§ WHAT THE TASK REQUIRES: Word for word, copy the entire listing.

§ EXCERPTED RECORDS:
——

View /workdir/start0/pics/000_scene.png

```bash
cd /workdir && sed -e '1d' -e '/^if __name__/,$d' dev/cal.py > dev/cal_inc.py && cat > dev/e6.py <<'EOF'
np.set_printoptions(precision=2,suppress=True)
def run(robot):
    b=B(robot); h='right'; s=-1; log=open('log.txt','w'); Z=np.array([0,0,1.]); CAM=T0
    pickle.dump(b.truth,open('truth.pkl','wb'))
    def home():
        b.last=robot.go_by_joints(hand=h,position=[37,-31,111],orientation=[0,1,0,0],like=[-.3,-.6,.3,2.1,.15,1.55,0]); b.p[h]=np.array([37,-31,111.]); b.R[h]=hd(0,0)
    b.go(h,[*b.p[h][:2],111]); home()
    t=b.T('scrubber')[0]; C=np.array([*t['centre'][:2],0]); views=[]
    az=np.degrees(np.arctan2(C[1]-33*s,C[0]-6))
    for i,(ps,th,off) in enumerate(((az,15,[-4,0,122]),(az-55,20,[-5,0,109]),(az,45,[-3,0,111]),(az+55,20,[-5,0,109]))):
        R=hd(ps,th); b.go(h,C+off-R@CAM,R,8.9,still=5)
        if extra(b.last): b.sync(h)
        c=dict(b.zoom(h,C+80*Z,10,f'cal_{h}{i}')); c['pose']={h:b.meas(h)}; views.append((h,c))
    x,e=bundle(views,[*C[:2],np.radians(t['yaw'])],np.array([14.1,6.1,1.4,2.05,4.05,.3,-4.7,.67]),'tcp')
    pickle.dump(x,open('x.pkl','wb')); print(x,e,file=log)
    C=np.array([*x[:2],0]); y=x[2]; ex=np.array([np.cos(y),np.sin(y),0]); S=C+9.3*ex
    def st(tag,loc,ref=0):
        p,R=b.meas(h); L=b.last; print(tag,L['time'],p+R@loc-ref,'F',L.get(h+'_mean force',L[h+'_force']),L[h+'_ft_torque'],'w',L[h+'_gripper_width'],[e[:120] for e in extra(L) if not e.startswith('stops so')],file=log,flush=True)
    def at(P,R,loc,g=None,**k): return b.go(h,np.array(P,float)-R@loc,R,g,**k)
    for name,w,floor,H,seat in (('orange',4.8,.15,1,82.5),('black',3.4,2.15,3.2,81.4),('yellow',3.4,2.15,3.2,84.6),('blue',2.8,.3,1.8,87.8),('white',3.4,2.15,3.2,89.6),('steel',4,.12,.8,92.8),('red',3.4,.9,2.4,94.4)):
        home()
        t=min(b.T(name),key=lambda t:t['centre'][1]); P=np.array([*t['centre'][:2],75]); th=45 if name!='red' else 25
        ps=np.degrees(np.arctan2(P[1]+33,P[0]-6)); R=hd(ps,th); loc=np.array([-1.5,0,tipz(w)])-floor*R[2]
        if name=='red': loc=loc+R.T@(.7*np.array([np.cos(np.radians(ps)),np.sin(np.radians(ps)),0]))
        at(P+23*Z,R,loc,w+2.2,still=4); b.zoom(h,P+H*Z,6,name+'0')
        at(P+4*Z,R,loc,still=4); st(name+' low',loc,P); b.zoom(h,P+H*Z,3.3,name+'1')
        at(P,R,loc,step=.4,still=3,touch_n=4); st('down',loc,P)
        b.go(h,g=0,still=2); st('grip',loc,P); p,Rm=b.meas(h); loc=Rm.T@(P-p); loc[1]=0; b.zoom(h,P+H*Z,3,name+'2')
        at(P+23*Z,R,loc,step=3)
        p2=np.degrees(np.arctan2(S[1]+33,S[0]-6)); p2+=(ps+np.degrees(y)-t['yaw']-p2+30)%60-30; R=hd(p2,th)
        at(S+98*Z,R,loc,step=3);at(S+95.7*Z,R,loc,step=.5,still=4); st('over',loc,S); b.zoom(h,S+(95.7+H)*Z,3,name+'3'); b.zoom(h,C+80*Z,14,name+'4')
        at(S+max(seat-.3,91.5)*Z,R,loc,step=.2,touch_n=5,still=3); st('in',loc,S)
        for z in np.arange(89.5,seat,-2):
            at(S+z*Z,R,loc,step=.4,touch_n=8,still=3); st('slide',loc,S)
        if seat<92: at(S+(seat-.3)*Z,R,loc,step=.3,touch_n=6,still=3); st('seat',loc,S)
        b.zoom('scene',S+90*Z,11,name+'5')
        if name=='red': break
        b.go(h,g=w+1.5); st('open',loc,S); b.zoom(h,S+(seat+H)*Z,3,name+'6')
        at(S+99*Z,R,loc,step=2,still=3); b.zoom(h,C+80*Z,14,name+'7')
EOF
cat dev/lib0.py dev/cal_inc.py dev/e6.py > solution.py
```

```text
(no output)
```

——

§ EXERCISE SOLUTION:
View /workdir/start0/pics/000_scene.png

```bash
cd /workdir && sed -e '1d' -e '/^if __name__/,$d' dev/cal.py > dev/cal_inc.py && cat > dev/e6.py <<'EOF'
np.set_printoptions(precision=2,suppress=True)
def run(robot):
    b=B(robot); h='right'; s=-1; log=open('log.txt','w'); Z=np.array([0,0,1.]); CAM=T0
    pickle.dump(b.truth,open('truth.pkl','wb'))
    def home():
        b.last=robot.go_by_joints(hand=h,position=[37,-31,111],orientation=[0,1,0,0],like=[-.3,-.6,.3,2.1,.15,1.55,0]); b.p[h]=np.array([37,-31,111.]); b.R[h]=hd(0,0)
    b.go(h,[*b.p[h][:2],111]); home()
    t=b.T('scrubber')[0]; C=np.array([*t['centre'][:2],0]); views=[]
    az=np.degrees(np.arctan2(C[1]-33*s,C[0]-6))
    for i,(ps,th,off) in enumerate(((az,15,[-4,0,122]),(az-55,20,[-5,0,109]),(az,45,[-3,0,111]),(az+55,20,[-5,0,109]))):
        R=hd(ps,th); b.go(h,C+off-R@CAM,R,8.9,still=5)
        if extra(b.last): b.sync(h)
        c=dict(b.zoom(h,C+80*Z,10,f'cal_{h}{i}')); c['pose']={h:b.meas(h)}; views.append((h,c))
    x,e=bundle(views,[*C[:2],np.radians(t['yaw'])],np.array([14.1,6.1,1.4,2.05,4.05,.3,-4.7,.67]),'tcp')
    pickle.dump(x,open('x.pkl','wb')); print(x,e,file=log)
    C=np.array([*x[:2],0]); y=x[2]; ex=np.array([np.cos(y),np.sin(y),0]); S=C+9.3*ex
    def st(tag,loc,ref=0):
        p,R=b.meas(h); L=b.last; print(tag,L['time'],p+R@loc-ref,'F',L.get(h+'_mean force',L[h+'_force']),L[h+'_ft_torque'],'w',L[h+'_gripper_width'],[e[:120] for e in extra(L) if not e.startswith('stops so')],file=log,flush=True)
    def at(P,R,loc,g=None,**k): return b.go(h,np.array(P,float)-R@loc,R,g,**k)
    for name,w,floor,H,seat in (('orange',4.8,.15,1,82.5),('black',3.4,2.15,3.2,81.4),('yellow',3.4,2.15,3.2,84.6),('blue',2.8,.3,1.8,87.8),('white',3.4,2.15,3.2,89.6),('steel',4,.12,.8,92.8),('red',3.4,.9,2.4,94.4)):
        home()
        t=min(b.T(name),key=lambda t:t['centre'][1]); P=np.array([*t['centre'][:2],75]); th=45 if name!='red' else 25
        ps=np.degrees(np.arctan2(P[1]+33,P[0]-6)); R=hd(ps,th); loc=np.array([-1.5,0,tipz(w)])-floor*R[2]
        if name=='red': loc=loc+R.T@(.7*np.array([np.cos(np.radians(ps)),np.sin(np.radians(ps)),0]))
        at(P+23*Z,R,loc,w+2.2,still=4); b.zoom(h,P+H*Z,6,name+'0')
        at(P+4*Z,R,loc,still=4); st(name+' low',loc,P); b.zoom(h,P+H*Z,3.3,name+'1')
        at(P,R,loc,step=.4,still=3,touch_n=4); st('down',loc,P)
        b.go(h,g=0,still=2); st('grip',loc,P); p,Rm=b.meas(h); loc=Rm.T@(P-p); loc[1]=0; b.zoom(h,P+H*Z,3,name+'2')
        at(P+23*Z,R,loc,step=3)
        p2=np.degrees(np.arctan2(S[1]+33,S[0]-6)); p2+=(ps+np.degrees(y)-t['yaw']-p2+30)%60-30; R=hd(p2,th)
        at(S+98*Z,R,loc,step=3);at(S+95.7*Z,R,loc,step=.5,still=4); st('over',loc,S); b.zoom(h,S+(95.7+H)*Z,3,name+'3'); b.zoom(h,C+80*Z,14,name+'4')
        at(S+max(seat-.3,91.5)*Z,R,loc,step=.2,touch_n=5,still=3); st('in',loc,S)
        for z in np.arange(89.5,seat,-2):
            at(S+z*Z,R,loc,step=.4,touch_n=8,still=3); st('slide',loc,S)
        if seat<92: at(S+(seat-.3)*Z,R,loc,step=.3,touch_n=6,still=3); st('seat',loc,S)
        b.zoom('scene',S+90*Z,11,name+'5')
        if name=='red': break
        b.go(h,g=w+1.5); st('open',loc,S); b.zoom(h,S+(seat+H)*Z,3,name+'6')
        at(S+99*Z,R,loc,step=2,still=3); b.zoom(h,C+80*Z,14,name+'7')
EOF
cat dev/lib0.py dev/cal_inc.py dev/e6.py > solution.py
```

```text
(no output)
```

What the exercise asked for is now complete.